Elia Viviani è ormai vicino a contare un anno completo dall'ultima vittoria personale, un traguardo inedito per un corridore che in carriera ha collezionato 78 successi da professionista. Era il 21 settembre del 2019 quando il velocista veronese alzava le braccia per l'ultima volta, vincendo una tappa del Giro di Slovacchia. Dopo quella corsa Viviani ha fatto ancora un'apparizione nel finale della passata stagione in maglia Deceuninck Quickstep per poi firmare un riccho contratto con la Cofidis, con cui ha esordito a gennaio.

Damiani: 'Non è ancora stato all'altezza'

La scelta del cambio di squadra, avvenuta principalmente per motivi economici, non è stata finora fortunata per Elia Viviani.

Il campione olimpico su pista sembra aver pagato il minor supporto ricevuto dalla squadra, nonostante sia stato seguito da due validi gregari come Fabio Sabatini e Simone Consonni, e ha faticato molto più del previsto. Il velocista veronese ha esordito presto e corso molto nella prima parte della stagione - quella che si è conclusa con lo stop causato dall'emergenza sanitaria - ma senza ottenere alcuna vittoria. Ha cominciato in gennaio al Down Under e alle altre corse australiane, ha partecipato poi alla Clasica de Almeria, alla Volta Algarve, alla Parigi-Nizza, centrando al massimo un secondo posto in una tappa della corsa portoghese.

Alla ripresa in agosto si è schierato al via della Route d'Occitanie, battuto da Coquard in volata, e alla Sanremo, dove è rimasto staccato sul Poggio.

Al campionato italiano ha chiuso con un ritiro e al Tour de France è riuscito a sprintare solo nella tappa d'apertura finendo al sesto posto.

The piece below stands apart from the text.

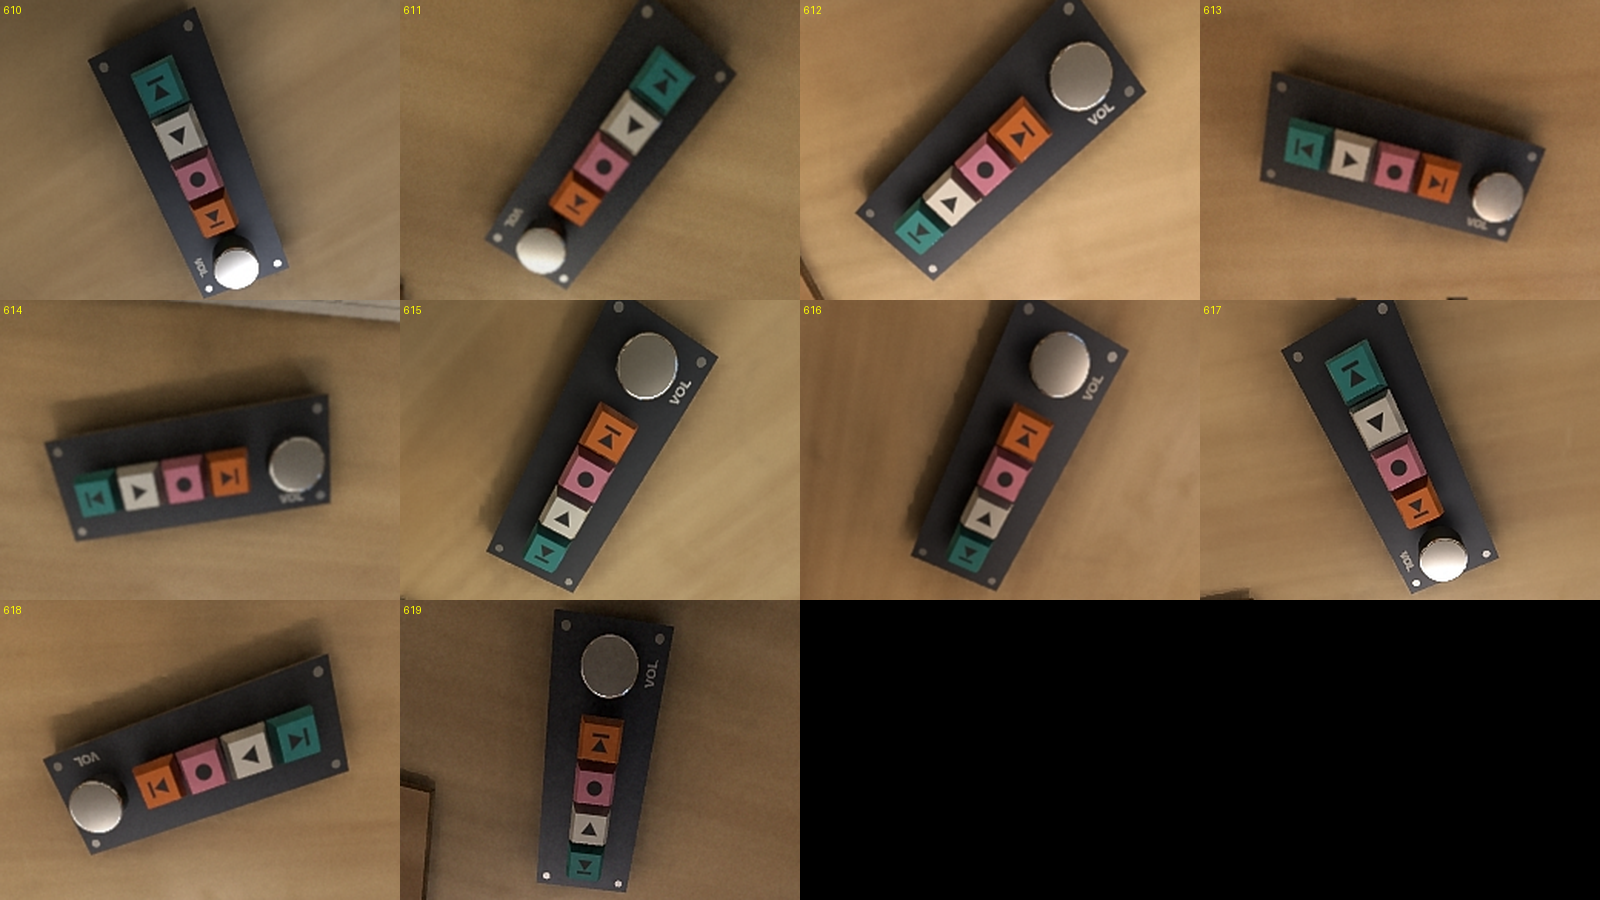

La Cofidis puntava molto sulle volate di Viviani, ingaggiato con un ricco contratto e individuato come l'uomo faro della squadra, quello a cui affidarsi per fare il salto di qualità rispetto ad un recente passato piuttosto anonimo.

"È vero che Elia non ha ancora saputo essere all'altezza delle aspettative", ha ammesso il ds della Cofidis Roberto Damiani in un'intervista al giornale belga Het Nieuwsblad, sempre molto attento al Ciclismo.

Una cisti ad un piede per Elia Viviani

Damiani ha anche rivelato che una delle cause della crisi di Viviani è una cisti ad un piede che lo sta condizionando in questo Tour de France in cui non si è ancora espresso al meglio.

Il tecnico della Cofidis si è però detto fiducioso delle possibilità del suo corridore nel prosieguo della corsa, invitando a fare un bilancio solo a Parigi.

"Nella prima tappa ha fatto una buona volata e ci sono ancora molte opportunità in arrivo. Non possiamo incolpare Elia, è molto professionale, fa del suo meglio", ha commentato Damiani, che ha parlato anche dell'esclusione a sorpresa di Fabio Sabatini dalla squadra per il Tour de France. L'esperto corridore italiano era arrivato in Cofidis per essere l'apripista ideale per Viviani e invece nell'appuntamento più importante della stagione non è stato convocato per una scelta tecnica.

L'esclusione di Sabatini ha suscitato molti commenti nell'ambiente del ciclismo, facendo ipotizzare qualche problema tra Viviani e la squadra, anche a causa degli scarsi risultati ottenuti nella prima parte della stagione.

Damiani si è limitato ad ammettere che "avremmo voluto portare Sabatini, ma abbiamo dovuto fare delle scelte".